Впереди перекат и участки с обратным течением живого естества Реки. Забрасываю спиннинг со снастью, изготовленной из крючка с намотанной на него прядью шерсти росомахи. "Замануха" очень хорошо держится на плаву и почти не тонет. Подергиваю краем удилища, имитируя движения упавшего в воду насекомого. Мгновенный шлепок по воде хвостом, мушка ушла под воду и - рывок. Так "работает" хариус. Подсечка, недолгая борьба с вываживанием - и первый красавец с радужным спинным оперением бьется на кобальтово-зеленой листве карликовых березок невысокого берега. Замирает, обессиленно уткнувшись мордой в крепкий гриб. Эти грибы северяне называют "надберёзовиками" - ростом они опережают стелющуюся над землей карликовую берёзу Мидденодорфа. Почин есть! После вываживания второго собрата, продолжаю путь: шум пугает оставшееся сообщество на определенное время. Облавливаю еще несколько ям и плёсов, постоянно передвигаясь. Тяжелеет подсумок от серебряного изобилия сильных, стремительных рыбин, пахнущих молодостью.
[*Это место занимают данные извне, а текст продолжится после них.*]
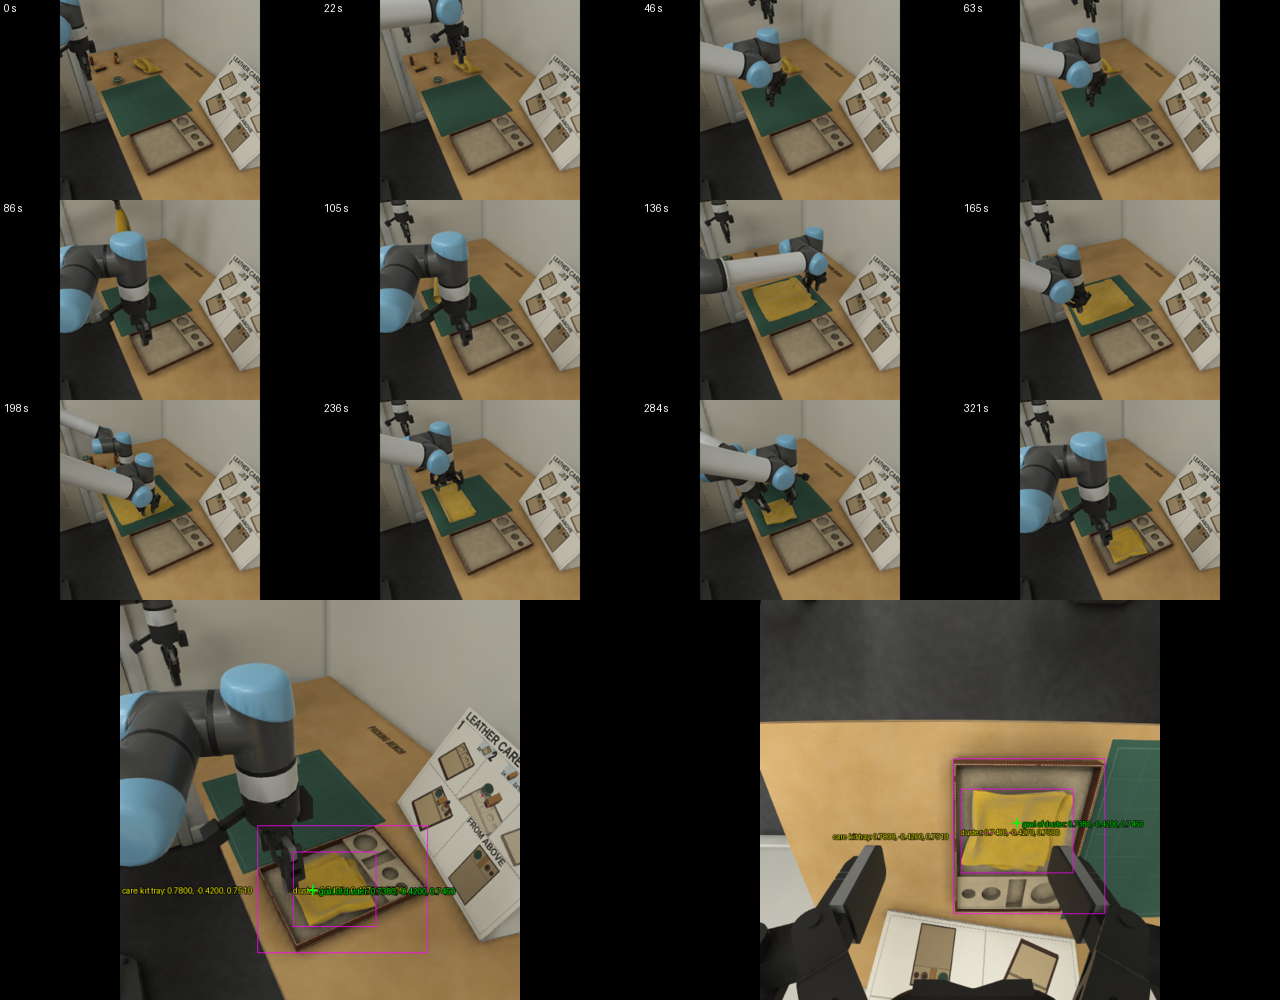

Замечаю тень на воде и, услыхав вертолетное гудение, ощущаю резкие многочисленные уколы в лицо и руки. Стих ветер, и комарихи, избрав меня единственным в тундре объектом, набросились армадами эскадрилий в безжалостном налете. Сбрасываю рюкзак, достаю флакон антикомарина. Поднимаю голову и цепенею от восторга. Говорю себе: "Коля, ну почему ты один? С кем разделить радость от увиденного?" В небе бесновалась кисть Рериха с нетерпением Ван Гога, выписывая "войну миров". Облака и тучи смешивали краски на палитре бездонья. Белые и черные ангелы, сплетаясь в клубки беспощадной битвы, роняли пот, кровь и слёзы на благословенную Богом землю и воду. Хлюпали глуховато от ударов небесных струй кочки, бугрилось тело воды с мускулисто сплетающимися линиями перекатов. Загремело ржавым железом ещё далеко в долине, но очень предупреждающе. Мгновенно надеваю капюшон штормовки, поддергиваю до предела голенища рыбацких бродней. Бросаю мокрое удилище спиннинга, присаживаюсь, заземляясь, ни на минуту не забывая о памятниках сгоревшим от удара молнии рыбакам. А вот и они - молнии, почему-то розовые на Чукотке. Изломанные жилы кровоточащего неба, яростно падающие из темноты, вонзаясь в землю, пахнут озоном. Всполохи посекундно освещают окружающие кусты низкорослой ивы, пенистую взъерошенную Реку. Больно застучало по капюшону штормовки. Вытянул руку - и сразу резкие удары мелких градин - ага, попал!..

Сжимаюсь в комочек позы эмбриона. "Отче наш."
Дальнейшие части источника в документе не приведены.